Thursday, November 08, 2012

How Dogs Communicate

I once knew a schnauzer named Charles
who told lies.
There are those who scoff at the thought that dogs communicate with humans, but these people either do not own a dog or else are blind, deaf, dumb, and stupid.  Our dog Zoe, for example, groans with pleasure, whines when there is something she wants - usually attention - and even has different barks for different occasions.

She has a start-up bark, kind of a soft woof, that flaps the skin of her lips.  This is a soft warning bark, telling whatever noise she hears, "I'm going to start barking in earnest if you don't quit that."  Then there is her full-blown bark which can make an empty cup clear the coffee table by a good quarter inch.  She has a special bark for dreaming; it's as soft as her warning bark but higher-pitched, a frequency to which dream-squirrels and dream-rabbits are especially responsive.
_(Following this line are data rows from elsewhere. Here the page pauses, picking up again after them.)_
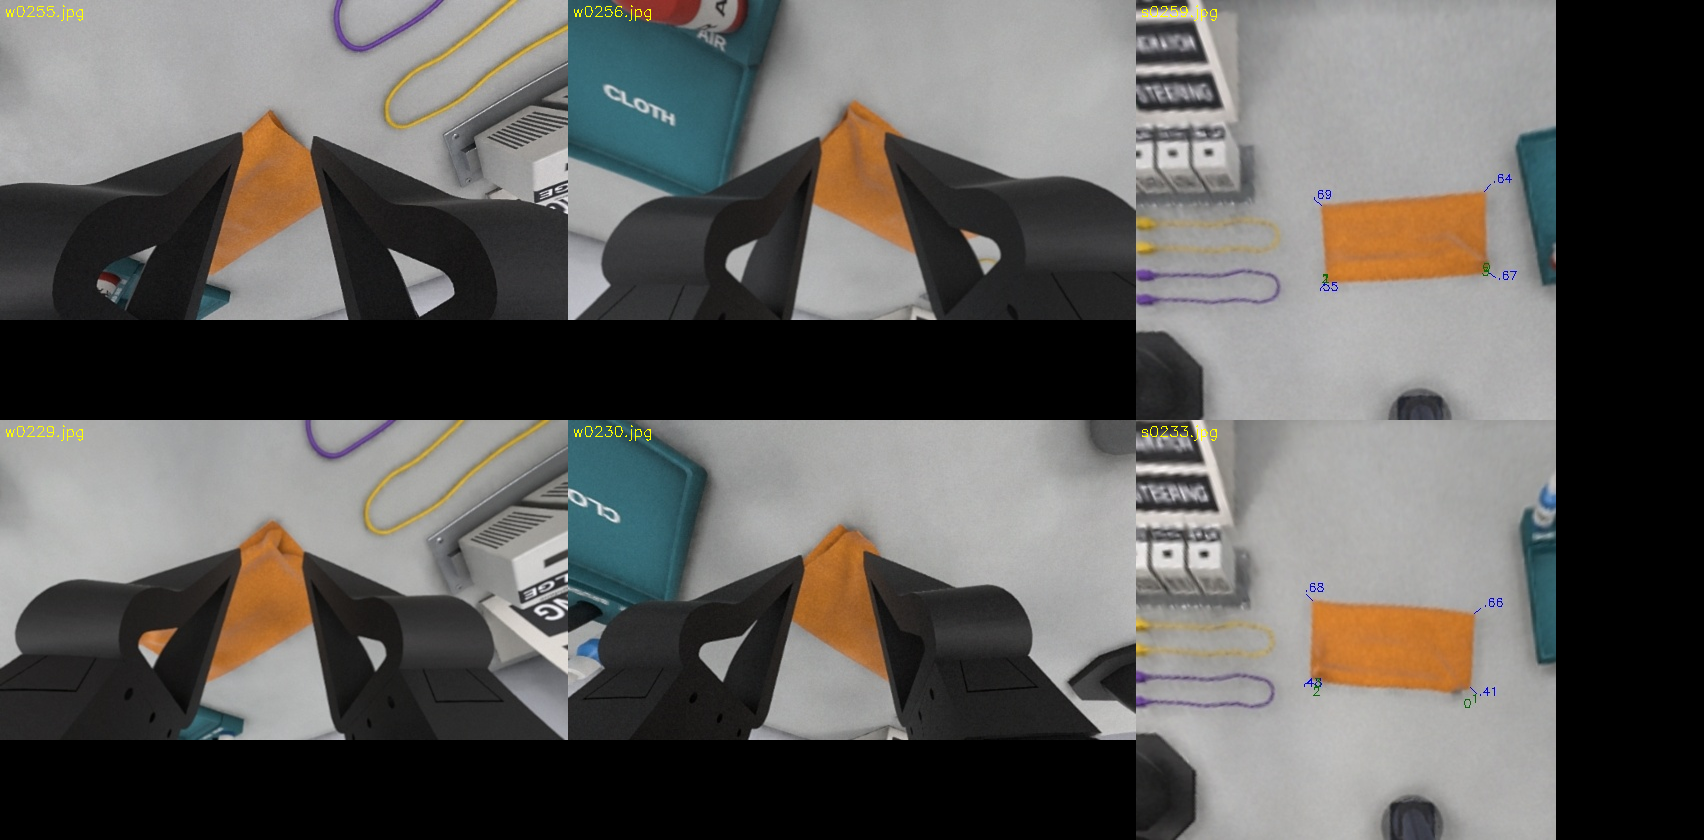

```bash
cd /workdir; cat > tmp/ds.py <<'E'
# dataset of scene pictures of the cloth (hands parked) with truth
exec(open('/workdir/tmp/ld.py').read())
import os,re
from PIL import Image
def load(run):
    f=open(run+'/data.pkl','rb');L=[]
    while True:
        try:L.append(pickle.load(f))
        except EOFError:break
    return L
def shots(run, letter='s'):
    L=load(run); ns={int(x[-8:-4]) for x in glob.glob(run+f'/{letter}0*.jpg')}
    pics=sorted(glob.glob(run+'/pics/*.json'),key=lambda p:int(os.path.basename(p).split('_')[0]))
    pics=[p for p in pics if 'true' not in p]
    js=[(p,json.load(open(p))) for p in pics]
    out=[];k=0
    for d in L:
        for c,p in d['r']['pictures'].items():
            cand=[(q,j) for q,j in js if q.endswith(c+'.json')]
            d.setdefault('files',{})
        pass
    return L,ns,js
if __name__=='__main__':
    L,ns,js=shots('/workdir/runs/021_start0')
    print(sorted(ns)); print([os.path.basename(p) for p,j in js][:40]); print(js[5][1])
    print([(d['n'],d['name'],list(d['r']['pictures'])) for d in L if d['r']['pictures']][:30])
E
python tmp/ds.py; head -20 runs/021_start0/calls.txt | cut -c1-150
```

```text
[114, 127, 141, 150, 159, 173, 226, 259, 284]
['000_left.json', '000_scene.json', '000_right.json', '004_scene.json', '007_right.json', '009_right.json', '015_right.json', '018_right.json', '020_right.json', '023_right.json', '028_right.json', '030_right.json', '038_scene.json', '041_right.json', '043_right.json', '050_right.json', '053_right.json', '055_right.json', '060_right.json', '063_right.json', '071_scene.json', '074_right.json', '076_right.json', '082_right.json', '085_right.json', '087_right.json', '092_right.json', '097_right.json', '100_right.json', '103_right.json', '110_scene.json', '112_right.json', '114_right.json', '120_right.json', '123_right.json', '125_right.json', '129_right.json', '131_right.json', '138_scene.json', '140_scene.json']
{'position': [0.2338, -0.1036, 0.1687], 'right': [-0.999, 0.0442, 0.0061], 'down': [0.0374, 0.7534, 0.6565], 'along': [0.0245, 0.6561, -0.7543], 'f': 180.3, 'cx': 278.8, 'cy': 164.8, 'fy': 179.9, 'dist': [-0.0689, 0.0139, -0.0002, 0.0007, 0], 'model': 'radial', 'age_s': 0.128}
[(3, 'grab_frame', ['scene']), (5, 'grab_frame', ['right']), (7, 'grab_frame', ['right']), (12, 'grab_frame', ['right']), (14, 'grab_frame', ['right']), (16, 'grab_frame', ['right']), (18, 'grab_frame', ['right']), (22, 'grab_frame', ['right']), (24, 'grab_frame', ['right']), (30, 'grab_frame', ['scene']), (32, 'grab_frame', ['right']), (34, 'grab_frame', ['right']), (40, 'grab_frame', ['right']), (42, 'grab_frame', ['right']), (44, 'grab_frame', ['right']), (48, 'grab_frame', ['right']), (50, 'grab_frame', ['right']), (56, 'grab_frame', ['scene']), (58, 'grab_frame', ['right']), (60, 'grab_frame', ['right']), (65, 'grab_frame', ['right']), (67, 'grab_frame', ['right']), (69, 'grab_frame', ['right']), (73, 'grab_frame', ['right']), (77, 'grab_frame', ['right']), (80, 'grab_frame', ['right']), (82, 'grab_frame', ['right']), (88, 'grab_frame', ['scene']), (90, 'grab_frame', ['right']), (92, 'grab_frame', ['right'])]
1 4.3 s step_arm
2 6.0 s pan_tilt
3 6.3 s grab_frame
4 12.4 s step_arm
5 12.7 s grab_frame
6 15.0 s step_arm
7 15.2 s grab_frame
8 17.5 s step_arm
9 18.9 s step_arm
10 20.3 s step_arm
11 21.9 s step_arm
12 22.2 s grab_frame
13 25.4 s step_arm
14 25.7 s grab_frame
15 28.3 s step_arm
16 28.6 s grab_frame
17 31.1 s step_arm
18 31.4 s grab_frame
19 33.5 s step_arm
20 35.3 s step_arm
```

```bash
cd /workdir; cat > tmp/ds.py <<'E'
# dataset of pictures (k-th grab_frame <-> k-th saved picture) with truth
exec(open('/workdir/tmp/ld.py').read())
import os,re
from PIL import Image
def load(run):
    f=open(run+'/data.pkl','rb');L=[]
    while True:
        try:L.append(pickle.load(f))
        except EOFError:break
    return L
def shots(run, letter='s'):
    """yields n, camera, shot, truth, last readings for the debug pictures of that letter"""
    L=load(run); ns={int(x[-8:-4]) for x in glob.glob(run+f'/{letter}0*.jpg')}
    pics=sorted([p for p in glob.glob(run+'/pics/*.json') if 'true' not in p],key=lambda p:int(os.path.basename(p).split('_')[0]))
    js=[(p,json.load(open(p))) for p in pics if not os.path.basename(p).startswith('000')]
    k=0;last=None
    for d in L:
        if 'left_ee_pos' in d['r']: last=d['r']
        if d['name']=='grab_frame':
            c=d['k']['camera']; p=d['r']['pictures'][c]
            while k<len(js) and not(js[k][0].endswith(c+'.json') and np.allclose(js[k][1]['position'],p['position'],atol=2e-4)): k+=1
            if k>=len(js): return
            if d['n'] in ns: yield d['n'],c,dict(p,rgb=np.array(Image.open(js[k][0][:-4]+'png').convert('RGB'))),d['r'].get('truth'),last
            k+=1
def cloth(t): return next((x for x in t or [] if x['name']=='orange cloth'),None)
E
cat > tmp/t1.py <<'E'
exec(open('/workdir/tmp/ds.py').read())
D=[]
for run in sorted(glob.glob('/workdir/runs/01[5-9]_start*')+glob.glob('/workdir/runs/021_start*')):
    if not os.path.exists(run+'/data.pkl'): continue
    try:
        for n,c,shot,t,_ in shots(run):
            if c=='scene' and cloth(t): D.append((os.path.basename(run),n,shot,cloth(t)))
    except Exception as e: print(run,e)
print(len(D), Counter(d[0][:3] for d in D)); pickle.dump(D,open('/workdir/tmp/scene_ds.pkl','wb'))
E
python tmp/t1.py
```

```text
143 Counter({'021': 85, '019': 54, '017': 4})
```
Sometimes in her sleep, she makes the damnedest noise that I can't reproduce here, except that it's a multipart, "Rowr-rowr-rowr-rowr," in falling notes, somewhere between a howl and a song.  Before going to sleep, after she's turned around three times on her bed and lay down, she will often express a sigh of wistful fatigue as if to say, "So.  Another day done.  Some joy, some pain.  Some barks, some wags.  Ah, well."

Back on the topic of barks, she also has a bark to be let in the house.  If she feels she's been outside long enough, she'll stand at the back door and bark until someone opens it.  She pretends to be barking at something in the yard, but she's not fooling anybody.

As communicative as Zoe is, she still isn't up to par with a schnauzer I knew as a kid who could tell lies.  If someone's cat stayed over for the night, Charles the Dog would take a dump under cover of darkness in some conspicuous place.  The next morning, he would feign astonishment at seeing it there, go over and sniff it eagerly, as if it had proceeded from some unknown anus.

"Look at this, Mrs Martin!" (He always called my mother "Mrs Martin.)  "Someone has dumped here right in the open!  Who could it have been?  It wasn't me, and it certainly wasn't me..." while the unsuspecting cat, too ignorant to realize she was being framed, looked on uncomprehending.  Fortunately for the scales of justice, and what Charles for all his cunning did not guess, even the least trained forensics specialist can spot at fifty paces the difference in caliber between a cat's feces and a dog's.

As Charles the Dog got older, he became very infirm and unsteady on his legs, the result of having been attacked by a Great Dane.  (In retrospect, I see Charles was partly at fault.  He had said the most shocking things about the Great Dane's mother.)  He was prone to lose his balance on linoleum floors and had to be carried from the carpeted living room to the back door so he could go out and pee.  One morning, however, my mother found Charles in the middle of the kitchen floor. Caught in the act, red-pawed as it were, crossing it under his own steam without evident difficulty, indicating he'd been perfectly capable of walking on linoleum for some time, but was milking the situation for the pasha-like luxury of being carried to his destination.  It took only a moment for Charles to decide what to do.  He began to whine and walk backward.  "Oh, my goodness!  I'm right in the middle of the floor!  Help!  How did I get here!  I can't even walk on linoleum!"

And in spite of this, there are some who claim dogs cannot communicate.  The scoffers.